Amid those Bombed-Out Debris of an Apartment Block, I Saw a Book I Had Rendered

Among the rubble of a destroyed apartment block, a particular sight stayed with me: a tome I had translated from the English language to Persian, resting half-buried in dust and soot. Its cover was torn and stained, its leaves curled and scorched, but it was still legible. Still communicating.

A City During Attack

Two days earlier, rockets began striking the city. There were no sirens, just sudden, forceful explosions. The web was completely disconnected. I was in my flat, working on a book about what it means to move language across cultures, and the ethics and worries of taking on another’s perspective. As structures fell, I sat polishing a text that argued, in its understated way, for the endurance of significance.

Everything stopped. A manuscript my publishing house had been about to go to print was stranded when the facility shut down. Retailers shut one by one. One night, when the explosions were too close, my family and I ran down the stairs toward the cellar. I couldn’t stop dwelling on the library in my apartment, holding lexicons, hard-to-find editions I had spent years gathering and every book I had ever translated. That collection was my career's work, and I didn’t know if I, or it, would endure the night.

Distance and Grief

My partner left with her parents for what they thought would be more secure locations – places that, days later, were also struck. My daughter travelled to stay in another city. As her train was departing, she sent me a picture: in the distance, a factory was burning, black smoke spiraling into the sky. People closest to me were suddenly somewhere else, and danger seemed to chase them.

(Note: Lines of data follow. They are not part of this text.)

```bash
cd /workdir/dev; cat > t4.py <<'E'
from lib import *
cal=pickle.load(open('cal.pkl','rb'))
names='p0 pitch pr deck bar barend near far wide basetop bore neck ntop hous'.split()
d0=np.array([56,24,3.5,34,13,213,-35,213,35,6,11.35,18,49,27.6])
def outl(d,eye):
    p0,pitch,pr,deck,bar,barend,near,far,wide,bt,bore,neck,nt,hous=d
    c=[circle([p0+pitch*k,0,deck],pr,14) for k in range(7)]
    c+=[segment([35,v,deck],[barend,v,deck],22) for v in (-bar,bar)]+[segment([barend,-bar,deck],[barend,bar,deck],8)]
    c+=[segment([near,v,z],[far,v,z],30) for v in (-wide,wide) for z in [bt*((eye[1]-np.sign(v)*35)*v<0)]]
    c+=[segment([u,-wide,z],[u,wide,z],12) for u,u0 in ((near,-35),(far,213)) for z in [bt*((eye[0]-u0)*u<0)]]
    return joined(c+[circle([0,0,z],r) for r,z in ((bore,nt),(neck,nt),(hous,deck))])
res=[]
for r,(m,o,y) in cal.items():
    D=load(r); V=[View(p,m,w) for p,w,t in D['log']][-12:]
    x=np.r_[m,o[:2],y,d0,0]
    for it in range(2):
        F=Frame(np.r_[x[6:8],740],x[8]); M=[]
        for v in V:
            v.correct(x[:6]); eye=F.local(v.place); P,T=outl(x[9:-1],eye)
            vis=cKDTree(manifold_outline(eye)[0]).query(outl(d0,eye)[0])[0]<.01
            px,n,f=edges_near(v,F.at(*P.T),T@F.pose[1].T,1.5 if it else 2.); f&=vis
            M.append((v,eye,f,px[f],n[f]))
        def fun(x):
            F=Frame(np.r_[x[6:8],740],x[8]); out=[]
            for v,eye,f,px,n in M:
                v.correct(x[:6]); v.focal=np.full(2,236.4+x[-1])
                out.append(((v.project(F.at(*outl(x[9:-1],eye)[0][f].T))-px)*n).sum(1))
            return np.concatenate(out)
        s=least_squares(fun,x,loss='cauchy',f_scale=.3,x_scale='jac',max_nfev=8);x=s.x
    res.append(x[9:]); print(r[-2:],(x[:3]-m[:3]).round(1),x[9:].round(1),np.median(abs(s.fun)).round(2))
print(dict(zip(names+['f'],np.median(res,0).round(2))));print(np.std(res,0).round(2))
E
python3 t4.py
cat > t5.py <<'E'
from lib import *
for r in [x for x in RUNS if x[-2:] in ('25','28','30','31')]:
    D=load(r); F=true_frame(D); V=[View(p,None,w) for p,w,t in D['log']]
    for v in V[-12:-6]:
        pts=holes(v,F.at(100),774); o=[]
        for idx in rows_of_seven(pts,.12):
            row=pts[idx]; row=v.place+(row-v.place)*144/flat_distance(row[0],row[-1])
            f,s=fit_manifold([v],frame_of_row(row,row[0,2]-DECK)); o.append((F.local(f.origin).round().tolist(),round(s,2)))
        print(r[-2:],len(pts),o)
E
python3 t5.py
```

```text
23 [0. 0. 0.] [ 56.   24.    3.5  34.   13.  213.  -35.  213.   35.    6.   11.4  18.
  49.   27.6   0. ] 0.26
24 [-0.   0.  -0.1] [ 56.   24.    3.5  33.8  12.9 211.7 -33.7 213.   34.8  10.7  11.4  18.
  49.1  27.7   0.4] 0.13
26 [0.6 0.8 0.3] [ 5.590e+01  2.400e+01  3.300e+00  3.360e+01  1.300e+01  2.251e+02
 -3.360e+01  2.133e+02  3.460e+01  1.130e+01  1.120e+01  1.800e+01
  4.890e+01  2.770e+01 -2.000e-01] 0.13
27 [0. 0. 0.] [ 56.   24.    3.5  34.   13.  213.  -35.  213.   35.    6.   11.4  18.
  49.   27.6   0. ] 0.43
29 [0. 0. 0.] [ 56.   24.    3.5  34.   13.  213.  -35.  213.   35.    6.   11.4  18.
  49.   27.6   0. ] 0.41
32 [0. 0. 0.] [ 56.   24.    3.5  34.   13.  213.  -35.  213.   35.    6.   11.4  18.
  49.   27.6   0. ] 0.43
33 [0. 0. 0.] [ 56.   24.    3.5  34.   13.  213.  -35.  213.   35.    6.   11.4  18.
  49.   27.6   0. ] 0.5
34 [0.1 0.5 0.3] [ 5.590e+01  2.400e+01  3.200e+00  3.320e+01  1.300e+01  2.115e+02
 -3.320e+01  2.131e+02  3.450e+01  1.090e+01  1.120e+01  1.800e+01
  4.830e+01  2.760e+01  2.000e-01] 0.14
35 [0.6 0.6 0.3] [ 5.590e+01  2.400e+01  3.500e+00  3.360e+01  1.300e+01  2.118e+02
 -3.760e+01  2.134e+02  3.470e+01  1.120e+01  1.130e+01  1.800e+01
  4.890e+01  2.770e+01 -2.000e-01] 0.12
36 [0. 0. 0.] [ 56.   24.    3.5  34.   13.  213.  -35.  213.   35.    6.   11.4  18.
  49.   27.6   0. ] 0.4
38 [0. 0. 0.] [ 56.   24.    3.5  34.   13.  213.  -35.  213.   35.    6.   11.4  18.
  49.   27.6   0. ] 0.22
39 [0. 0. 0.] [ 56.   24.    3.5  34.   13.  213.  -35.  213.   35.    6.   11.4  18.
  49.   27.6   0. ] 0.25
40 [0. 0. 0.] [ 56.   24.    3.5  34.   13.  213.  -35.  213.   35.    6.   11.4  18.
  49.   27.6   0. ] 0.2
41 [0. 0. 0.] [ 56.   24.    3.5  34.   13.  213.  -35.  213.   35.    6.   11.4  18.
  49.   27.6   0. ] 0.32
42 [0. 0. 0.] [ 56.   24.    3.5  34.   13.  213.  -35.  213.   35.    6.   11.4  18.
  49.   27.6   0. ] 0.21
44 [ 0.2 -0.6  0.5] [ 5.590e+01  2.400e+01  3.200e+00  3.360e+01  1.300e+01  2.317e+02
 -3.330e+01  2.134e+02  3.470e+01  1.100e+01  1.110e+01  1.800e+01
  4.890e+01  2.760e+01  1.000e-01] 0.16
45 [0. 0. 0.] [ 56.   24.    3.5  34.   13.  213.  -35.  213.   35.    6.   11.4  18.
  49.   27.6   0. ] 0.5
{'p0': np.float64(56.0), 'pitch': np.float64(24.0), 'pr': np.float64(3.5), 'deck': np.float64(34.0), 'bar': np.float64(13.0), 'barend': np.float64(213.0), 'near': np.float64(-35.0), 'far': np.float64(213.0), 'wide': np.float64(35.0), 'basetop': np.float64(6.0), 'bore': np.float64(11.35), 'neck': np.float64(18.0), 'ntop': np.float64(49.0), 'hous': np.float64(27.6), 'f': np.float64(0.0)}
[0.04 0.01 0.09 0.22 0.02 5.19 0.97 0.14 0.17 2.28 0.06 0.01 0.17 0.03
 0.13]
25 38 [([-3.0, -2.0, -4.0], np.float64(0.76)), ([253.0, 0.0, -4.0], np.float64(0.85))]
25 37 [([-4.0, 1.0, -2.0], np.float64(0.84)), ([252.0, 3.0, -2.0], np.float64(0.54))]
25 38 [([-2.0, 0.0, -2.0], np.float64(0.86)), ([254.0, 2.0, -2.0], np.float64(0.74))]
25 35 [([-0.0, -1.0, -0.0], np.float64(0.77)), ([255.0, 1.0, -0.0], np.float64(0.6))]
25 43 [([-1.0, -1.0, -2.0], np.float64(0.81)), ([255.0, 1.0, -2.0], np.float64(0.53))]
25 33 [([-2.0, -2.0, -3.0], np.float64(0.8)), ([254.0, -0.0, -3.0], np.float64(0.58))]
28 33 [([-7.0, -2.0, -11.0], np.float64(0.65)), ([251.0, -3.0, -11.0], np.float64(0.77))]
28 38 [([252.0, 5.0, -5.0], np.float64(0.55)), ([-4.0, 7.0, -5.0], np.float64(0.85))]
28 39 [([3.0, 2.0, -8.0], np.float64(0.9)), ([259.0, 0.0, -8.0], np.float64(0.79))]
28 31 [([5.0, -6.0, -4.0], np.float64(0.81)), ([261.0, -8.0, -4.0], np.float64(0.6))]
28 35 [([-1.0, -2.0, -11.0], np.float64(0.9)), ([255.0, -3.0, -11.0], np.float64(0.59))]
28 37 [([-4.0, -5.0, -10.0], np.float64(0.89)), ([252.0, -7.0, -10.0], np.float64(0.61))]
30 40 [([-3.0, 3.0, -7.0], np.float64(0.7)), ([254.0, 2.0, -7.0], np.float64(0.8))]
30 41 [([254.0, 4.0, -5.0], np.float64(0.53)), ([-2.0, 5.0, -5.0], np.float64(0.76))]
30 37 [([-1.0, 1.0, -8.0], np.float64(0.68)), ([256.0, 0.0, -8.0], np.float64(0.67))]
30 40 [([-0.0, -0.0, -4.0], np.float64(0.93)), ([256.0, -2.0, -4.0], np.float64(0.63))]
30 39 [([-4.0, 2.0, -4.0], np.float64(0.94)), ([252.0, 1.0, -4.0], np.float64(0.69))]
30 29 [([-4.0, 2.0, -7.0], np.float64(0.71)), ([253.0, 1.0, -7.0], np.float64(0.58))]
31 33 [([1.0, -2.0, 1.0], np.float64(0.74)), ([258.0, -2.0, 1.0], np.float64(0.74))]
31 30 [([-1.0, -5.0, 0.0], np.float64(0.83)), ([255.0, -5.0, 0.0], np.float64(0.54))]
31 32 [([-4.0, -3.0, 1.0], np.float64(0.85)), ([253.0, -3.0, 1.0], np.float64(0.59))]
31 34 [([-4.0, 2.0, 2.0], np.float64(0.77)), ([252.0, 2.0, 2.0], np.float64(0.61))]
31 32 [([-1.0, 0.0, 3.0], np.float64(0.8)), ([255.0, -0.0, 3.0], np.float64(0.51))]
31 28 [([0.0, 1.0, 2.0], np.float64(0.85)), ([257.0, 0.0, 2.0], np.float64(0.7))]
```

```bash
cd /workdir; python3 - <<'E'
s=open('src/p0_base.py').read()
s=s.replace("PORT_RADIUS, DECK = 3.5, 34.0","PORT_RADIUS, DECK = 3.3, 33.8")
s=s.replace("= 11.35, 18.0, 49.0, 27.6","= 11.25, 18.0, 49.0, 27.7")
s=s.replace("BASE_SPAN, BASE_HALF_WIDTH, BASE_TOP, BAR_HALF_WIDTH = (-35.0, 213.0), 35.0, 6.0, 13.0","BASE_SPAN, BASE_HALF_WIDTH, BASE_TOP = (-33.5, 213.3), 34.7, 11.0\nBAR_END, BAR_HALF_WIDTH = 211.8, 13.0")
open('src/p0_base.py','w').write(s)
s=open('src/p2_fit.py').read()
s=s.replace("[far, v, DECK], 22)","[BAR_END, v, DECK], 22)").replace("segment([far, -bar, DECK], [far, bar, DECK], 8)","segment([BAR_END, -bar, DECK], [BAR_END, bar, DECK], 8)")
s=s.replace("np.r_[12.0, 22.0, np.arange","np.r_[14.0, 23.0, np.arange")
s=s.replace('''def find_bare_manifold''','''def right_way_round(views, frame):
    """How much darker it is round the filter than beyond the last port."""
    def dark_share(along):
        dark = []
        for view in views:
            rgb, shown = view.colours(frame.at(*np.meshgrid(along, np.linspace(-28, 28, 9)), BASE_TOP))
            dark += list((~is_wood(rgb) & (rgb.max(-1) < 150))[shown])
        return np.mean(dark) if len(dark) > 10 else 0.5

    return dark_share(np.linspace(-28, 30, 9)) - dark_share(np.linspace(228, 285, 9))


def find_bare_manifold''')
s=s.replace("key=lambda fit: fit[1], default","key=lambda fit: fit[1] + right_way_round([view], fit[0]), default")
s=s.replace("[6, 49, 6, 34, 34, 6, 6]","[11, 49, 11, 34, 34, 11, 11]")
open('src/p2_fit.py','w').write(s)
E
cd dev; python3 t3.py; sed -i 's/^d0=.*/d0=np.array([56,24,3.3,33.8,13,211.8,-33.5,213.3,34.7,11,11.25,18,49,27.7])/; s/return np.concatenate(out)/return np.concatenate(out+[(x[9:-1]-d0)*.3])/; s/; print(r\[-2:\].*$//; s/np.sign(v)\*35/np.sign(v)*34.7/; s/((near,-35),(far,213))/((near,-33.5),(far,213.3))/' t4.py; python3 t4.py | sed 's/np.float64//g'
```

During those days, moods passed over the city like a storm: sudden fear, unease, moral outrage at the wrong, then apathy. Beyond the emotional toll, the bombardment eradicated my ability to work. Without electricity and the internet, I had no access to the instant queries and materials that the work demands.

Outside, concussive forces tore windows from their frames; at a family member's house, every window was destroyed, the possessions lay damaged, household items scattered throughout the rooms. When I visited, a woman sat before the ruins, creating at an stand, choosing not to let quiet and dirt have the last word.

Translating Sorrow

A picture spread online of a 23-year-old artist who was killed when missiles struck a building. Her poem went viral next to her image. On a street where I once bought dictionaries, I saw an aged woman dashing between alleyways, shouting a name. Neighbours said she had mourned a son in a conflict over 30 years ago, and now, the bombs had triggered some repressed recollection. She was searching for a child who would never come home.

We were all transforming, in our own way: changing devastation into image, death into poetry, sorrow into longing.

Translation as Defiance

A week after the attacks began, still amidst devastation, I found myself rendering a children’s tale about a king whose daughter will heal only if she can possess the moon. Though written for children, it carried profound meaning for me then. The author, who experienced the loss of his sight yet kept working until the end of his life, understood something about reaching for the unreachable. I wondered if the moon was the tranquility we all yearned for – seemingly impossible, yet still worth striving for.

During those nights, I understood translation as something more than a skill: it was an act of perseverance, of remaining, of holding on.

One day, in broad sunlight, blasts hit a prison; in those same hours, I was translating passages about a political thinker in his prison cell, asking for more resources, insisting that linguistic work become his “predominant activity”. For him, translation was – as the author puts it – “a reality, goal, practice, anchor, and metaphor” all at once.

A Marked Voice

And then came the picture. I noticed it on a platform and saw that, within the ruins of another apartment block, lay one of my old renditions, damaged but surviving, my name printed on the cover. The image was in color, but it might as well have been devoid of color, drained of life among the rubble and wreckage. For most of my career, I had been invisible, as all translators are. But here was my work made apparent – scarred, but persisting.

I stared at the image for a long time. The author writes that “all translation is a statement”, but I had never felt the complete significance of this until then. To translate, even under attack, was to say: “this voice mattered”. It will not be forgotten. To translate is not just to transport stories across languages, but to help them remain when everything else crumbles. It is a quiet, unyielding rejection to vanish.

Casey Patton
Casey Patton

A tech enthusiast and digital strategist with a passion for exploring emerging technologies and sharing practical insights.